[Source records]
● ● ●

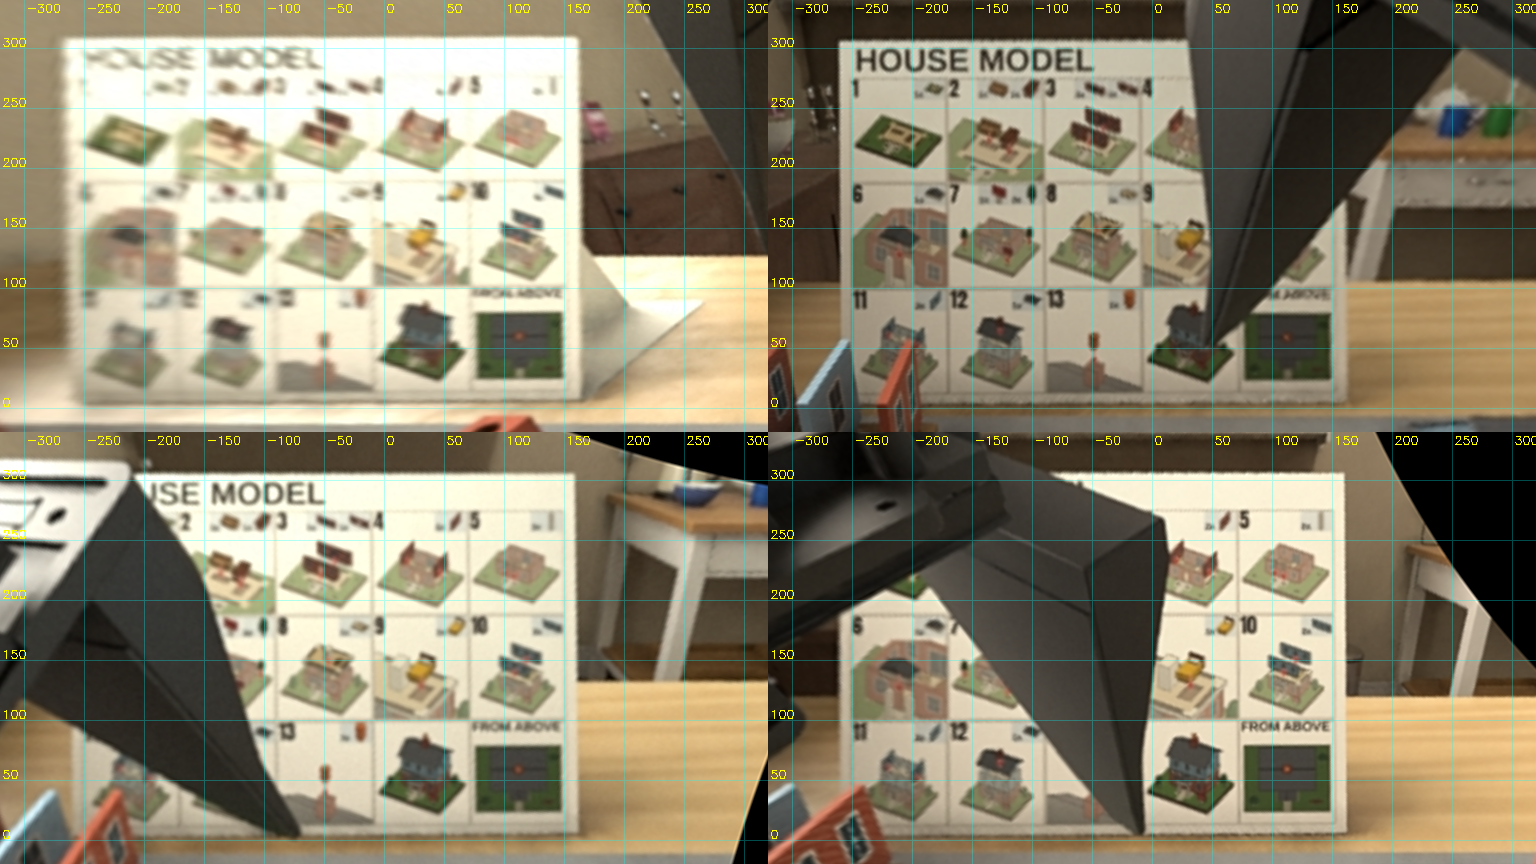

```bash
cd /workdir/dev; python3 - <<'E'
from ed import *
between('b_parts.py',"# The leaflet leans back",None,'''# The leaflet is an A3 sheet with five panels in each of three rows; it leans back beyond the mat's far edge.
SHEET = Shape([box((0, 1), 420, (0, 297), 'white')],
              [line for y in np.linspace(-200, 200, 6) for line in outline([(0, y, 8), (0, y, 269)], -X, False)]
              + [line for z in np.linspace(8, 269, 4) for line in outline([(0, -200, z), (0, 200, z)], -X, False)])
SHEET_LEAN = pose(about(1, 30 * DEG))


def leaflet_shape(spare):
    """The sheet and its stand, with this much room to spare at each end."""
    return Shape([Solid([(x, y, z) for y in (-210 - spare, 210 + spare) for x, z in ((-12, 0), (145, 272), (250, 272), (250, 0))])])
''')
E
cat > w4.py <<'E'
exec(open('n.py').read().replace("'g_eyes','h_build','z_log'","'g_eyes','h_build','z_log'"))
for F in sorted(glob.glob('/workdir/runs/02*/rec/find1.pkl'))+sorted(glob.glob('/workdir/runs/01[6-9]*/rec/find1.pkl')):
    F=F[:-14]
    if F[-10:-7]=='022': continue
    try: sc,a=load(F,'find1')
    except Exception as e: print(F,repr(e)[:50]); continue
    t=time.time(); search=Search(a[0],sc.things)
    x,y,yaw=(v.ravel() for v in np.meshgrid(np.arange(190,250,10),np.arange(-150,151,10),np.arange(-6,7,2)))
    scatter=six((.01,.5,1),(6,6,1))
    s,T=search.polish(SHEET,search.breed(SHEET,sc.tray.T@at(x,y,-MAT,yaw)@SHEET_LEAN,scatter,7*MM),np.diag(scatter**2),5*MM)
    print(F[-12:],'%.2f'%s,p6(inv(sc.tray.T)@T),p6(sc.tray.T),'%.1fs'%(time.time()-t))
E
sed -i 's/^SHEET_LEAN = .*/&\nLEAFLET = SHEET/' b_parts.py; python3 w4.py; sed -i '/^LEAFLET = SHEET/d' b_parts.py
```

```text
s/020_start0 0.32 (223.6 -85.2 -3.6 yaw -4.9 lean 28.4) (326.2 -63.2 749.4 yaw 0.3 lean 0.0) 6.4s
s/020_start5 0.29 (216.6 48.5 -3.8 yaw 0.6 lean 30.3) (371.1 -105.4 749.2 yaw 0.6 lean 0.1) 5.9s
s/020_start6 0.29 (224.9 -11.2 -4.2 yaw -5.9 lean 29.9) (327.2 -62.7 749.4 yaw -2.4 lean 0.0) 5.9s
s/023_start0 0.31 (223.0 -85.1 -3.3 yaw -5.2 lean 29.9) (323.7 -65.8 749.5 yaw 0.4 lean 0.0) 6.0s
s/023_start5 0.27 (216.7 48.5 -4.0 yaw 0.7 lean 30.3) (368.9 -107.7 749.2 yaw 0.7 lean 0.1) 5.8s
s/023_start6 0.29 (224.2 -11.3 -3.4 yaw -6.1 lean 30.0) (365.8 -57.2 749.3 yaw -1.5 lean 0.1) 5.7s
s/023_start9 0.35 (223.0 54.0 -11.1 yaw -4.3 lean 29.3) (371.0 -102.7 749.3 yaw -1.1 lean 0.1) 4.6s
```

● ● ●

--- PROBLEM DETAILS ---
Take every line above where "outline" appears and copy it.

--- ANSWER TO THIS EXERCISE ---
              [line for y in np.linspace(-200, 200, 6) for line in outline([(0, y, 8), (0, y, 269)], -X, False)]
              + [line for z in np.linspace(8, 269, 4) for line in outline([(0, -200, z), (0, 200, z)], -X, False)])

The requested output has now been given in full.